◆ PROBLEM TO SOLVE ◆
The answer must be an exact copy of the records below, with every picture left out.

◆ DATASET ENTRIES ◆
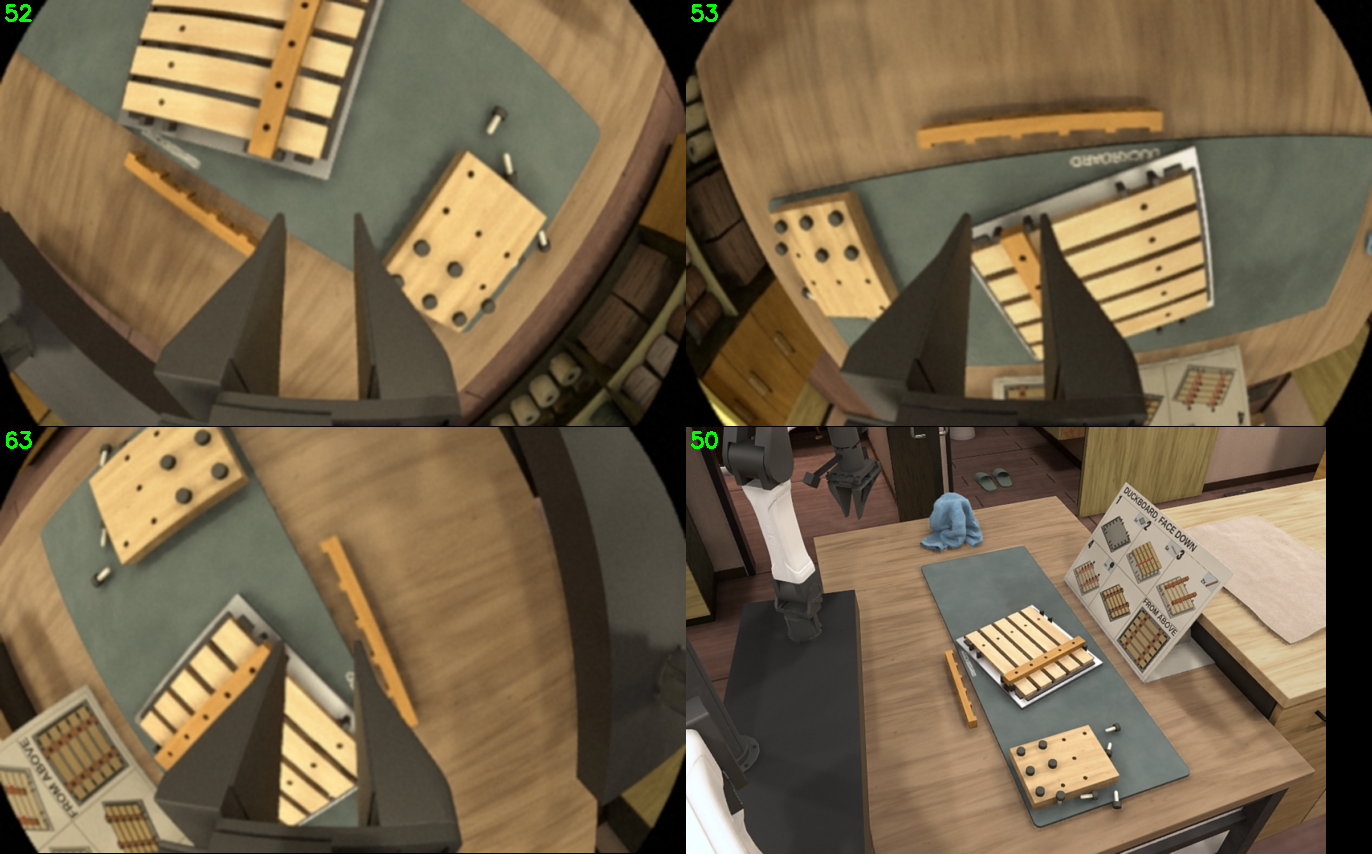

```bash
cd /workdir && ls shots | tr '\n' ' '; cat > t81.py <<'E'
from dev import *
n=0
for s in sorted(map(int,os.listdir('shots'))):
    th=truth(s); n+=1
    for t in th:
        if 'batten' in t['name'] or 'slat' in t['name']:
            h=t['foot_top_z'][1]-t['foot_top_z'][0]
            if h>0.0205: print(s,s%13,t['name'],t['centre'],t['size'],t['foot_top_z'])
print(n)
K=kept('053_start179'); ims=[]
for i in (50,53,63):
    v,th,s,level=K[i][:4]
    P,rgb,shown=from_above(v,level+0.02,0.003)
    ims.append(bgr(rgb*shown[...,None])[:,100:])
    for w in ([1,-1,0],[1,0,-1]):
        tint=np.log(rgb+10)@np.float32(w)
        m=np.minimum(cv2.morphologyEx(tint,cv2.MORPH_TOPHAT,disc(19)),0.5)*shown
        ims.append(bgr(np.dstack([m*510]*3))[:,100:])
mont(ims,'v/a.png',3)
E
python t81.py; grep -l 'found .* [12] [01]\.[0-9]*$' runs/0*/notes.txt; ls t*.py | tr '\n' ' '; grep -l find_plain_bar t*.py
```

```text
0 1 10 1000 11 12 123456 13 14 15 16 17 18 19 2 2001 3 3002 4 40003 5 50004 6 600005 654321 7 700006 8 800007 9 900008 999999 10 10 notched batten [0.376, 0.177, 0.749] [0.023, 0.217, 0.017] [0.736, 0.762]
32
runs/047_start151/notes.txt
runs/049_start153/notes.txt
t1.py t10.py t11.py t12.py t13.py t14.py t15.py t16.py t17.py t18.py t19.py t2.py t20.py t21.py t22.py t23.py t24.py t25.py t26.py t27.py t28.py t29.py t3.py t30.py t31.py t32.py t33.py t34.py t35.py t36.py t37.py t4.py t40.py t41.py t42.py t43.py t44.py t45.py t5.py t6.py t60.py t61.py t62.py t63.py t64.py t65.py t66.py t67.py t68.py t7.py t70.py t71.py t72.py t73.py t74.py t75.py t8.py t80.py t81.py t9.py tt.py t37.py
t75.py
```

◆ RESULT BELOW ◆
```bash
cd /workdir && ls shots | tr '\n' ' '; cat > t81.py <<'E'
from dev import *
n=0
for s in sorted(map(int,os.listdir('shots'))):
    th=truth(s); n+=1
    for t in th:
        if 'batten' in t['name'] or 'slat' in t['name']:
            h=t['foot_top_z'][1]-t['foot_top_z'][0]
            if h>0.0205: print(s,s%13,t['name'],t['centre'],t['size'],t['foot_top_z'])
print(n)
K=kept('053_start179'); ims=[]
for i in (50,53,63):
    v,th,s,level=K[i][:4]
    P,rgb,shown=from_above(v,level+0.02,0.003)
    ims.append(bgr(rgb*shown[...,None])[:,100:])
    for w in ([1,-1,0],[1,0,-1]):
        tint=np.log(rgb+10)@np.float32(w)
        m=np.minimum(cv2.morphologyEx(tint,cv2.MORPH_TOPHAT,disc(19)),0.5)*shown
        ims.append(bgr(np.dstack([m*510]*3))[:,100:])
mont(ims,'v/a.png',3)
E
python t81.py; grep -l 'found .* [12] [01]\.[0-9]*$' runs/0*/notes.txt; ls t*.py | tr '\n' ' '; grep -l find_plain_bar t*.py
```

```text
0 1 10 1000 11 12 123456 13 14 15 16 17 18 19 2 2001 3 3002 4 40003 5 50004 6 600005 654321 7 700006 8 800007 9 900008 999999 10 10 notched batten [0.376, 0.177, 0.749] [0.023, 0.217, 0.017] [0.736, 0.762]
32
runs/047_start151/notes.txt
runs/049_start153/notes.txt
t1.py t10.py t11.py t12.py t13.py t14.py t15.py t16.py t17.py t18.py t19.py t2.py t20.py t21.py t22.py t23.py t24.py t25.py t26.py t27.py t28.py t29.py t3.py t30.py t31.py t32.py t33.py t34.py t35.py t36.py t37.py t4.py t40.py t41.py t42.py t43.py t44.py t45.py t5.py t6.py t60.py t61.py t62.py t63.py t64.py t65.py t66.py t67.py t68.py t7.py t70.py t71.py t72.py t73.py t74.py t75.py t8.py t80.py t81.py t9.py tt.py t37.py
t75.py
```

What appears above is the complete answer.